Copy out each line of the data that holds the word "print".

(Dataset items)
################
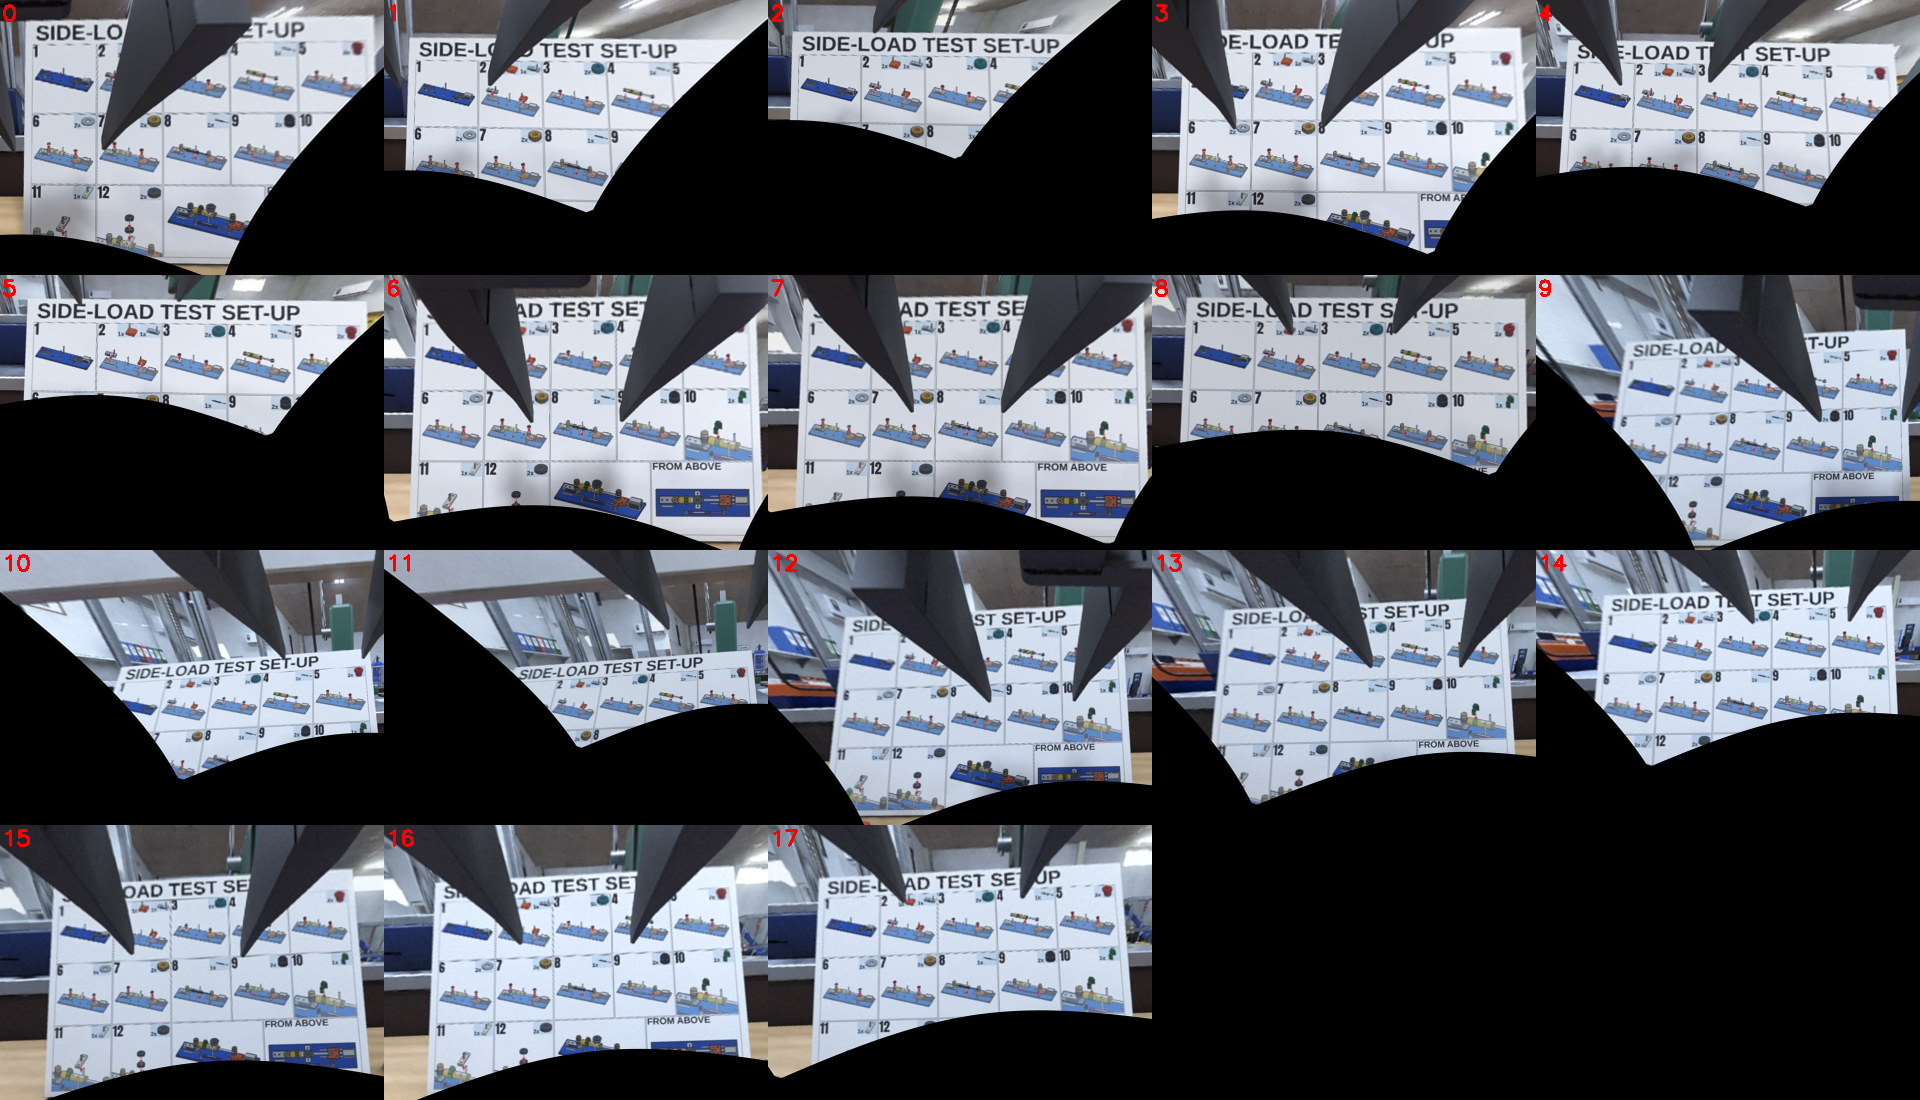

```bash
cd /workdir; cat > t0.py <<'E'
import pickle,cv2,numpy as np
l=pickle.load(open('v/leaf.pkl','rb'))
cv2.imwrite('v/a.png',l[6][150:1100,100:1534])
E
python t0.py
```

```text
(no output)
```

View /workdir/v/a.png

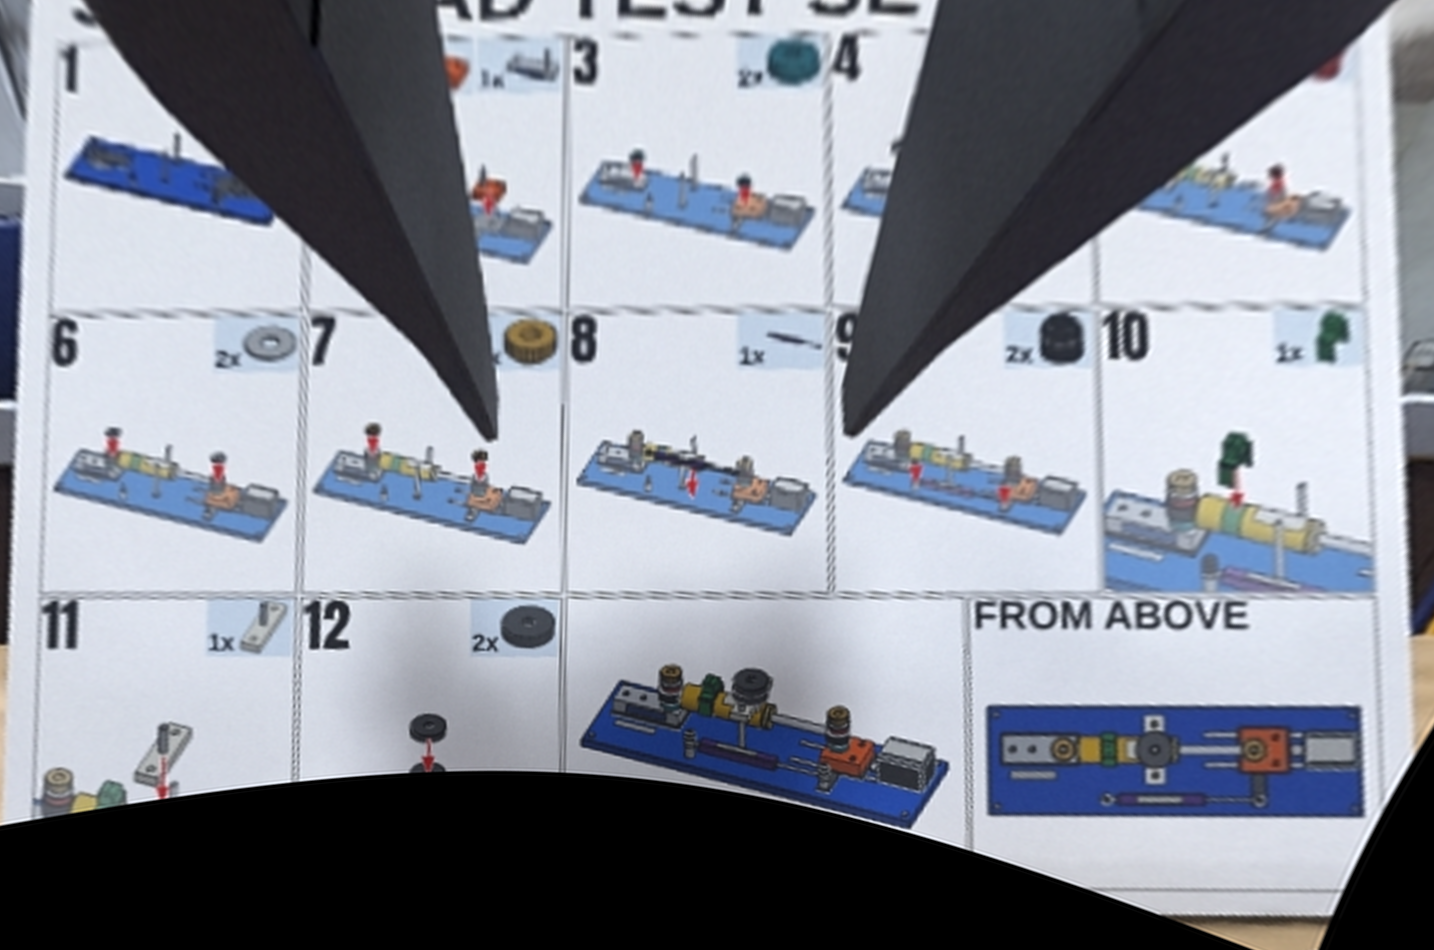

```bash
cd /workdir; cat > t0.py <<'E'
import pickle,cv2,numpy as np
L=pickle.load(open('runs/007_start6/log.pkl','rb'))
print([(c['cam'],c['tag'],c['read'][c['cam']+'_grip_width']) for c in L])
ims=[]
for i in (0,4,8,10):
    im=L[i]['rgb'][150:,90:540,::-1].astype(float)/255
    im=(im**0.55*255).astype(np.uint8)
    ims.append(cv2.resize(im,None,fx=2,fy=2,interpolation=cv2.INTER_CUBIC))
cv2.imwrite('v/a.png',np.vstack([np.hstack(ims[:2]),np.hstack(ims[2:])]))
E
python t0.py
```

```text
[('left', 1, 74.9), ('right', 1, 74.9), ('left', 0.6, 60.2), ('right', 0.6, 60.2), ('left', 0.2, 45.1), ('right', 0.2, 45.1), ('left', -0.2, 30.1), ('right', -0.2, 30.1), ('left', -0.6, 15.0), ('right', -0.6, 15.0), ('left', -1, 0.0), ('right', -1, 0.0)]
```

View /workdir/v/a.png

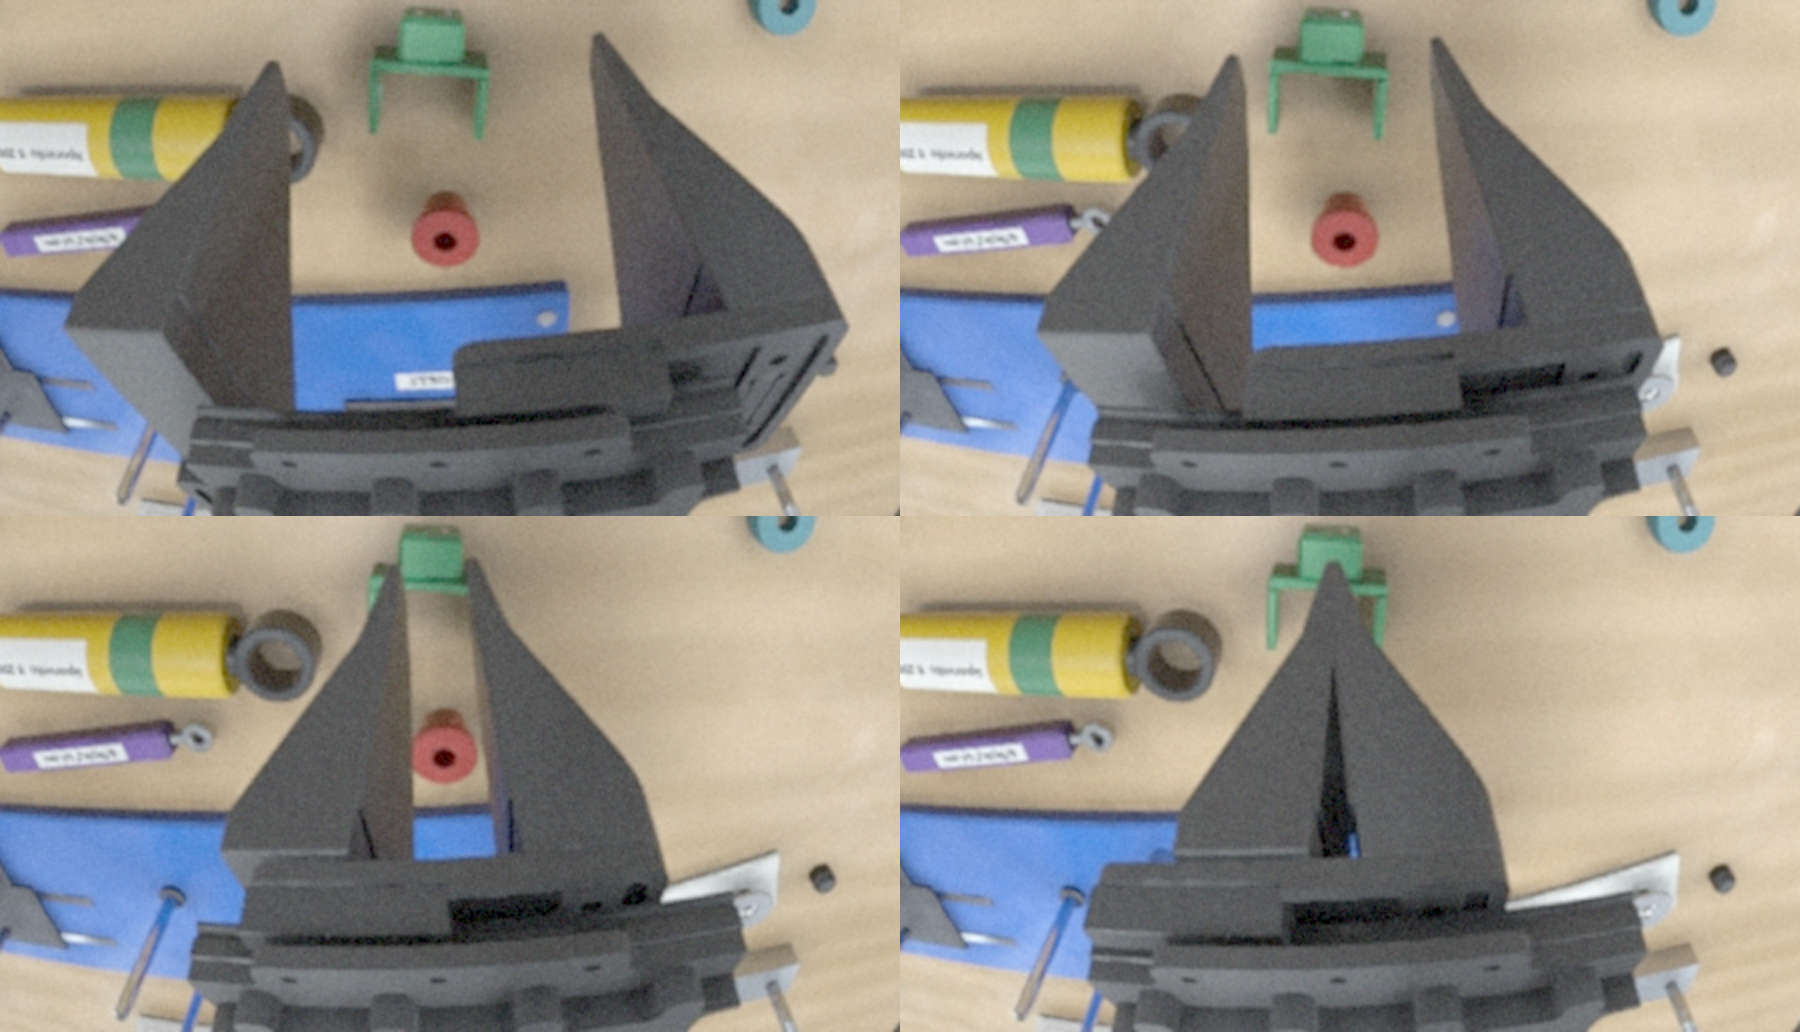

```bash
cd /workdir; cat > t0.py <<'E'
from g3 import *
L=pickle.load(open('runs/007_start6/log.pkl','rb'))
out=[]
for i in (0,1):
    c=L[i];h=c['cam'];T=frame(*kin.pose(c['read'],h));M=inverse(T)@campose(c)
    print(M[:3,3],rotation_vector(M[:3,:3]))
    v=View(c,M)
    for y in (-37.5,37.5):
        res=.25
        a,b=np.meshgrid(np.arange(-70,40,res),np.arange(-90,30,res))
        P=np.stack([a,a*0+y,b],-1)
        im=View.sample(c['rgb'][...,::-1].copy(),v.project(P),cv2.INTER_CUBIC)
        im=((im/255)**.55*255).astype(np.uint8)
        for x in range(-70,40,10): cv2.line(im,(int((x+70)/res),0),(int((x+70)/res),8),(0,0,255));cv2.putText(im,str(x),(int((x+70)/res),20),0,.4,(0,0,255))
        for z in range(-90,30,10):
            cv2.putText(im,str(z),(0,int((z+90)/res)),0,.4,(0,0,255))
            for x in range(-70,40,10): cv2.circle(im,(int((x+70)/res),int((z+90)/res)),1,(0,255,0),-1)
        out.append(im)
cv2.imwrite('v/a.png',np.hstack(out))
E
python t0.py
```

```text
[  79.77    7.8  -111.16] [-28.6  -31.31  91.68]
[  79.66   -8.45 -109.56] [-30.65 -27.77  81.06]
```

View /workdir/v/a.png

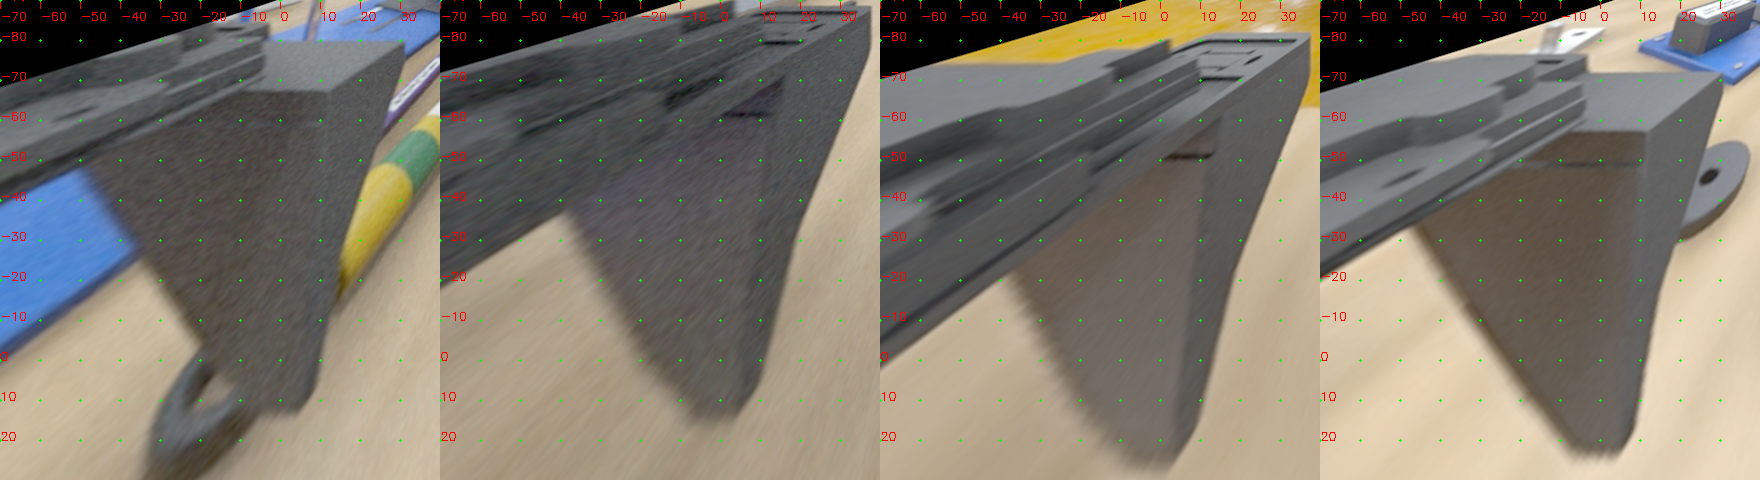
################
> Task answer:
print([(c['cam'],c['tag'],c['read'][c['cam']+'_grip_width']) for c in L])
    print(M[:3,3],rotation_vector(M[:3,:3]))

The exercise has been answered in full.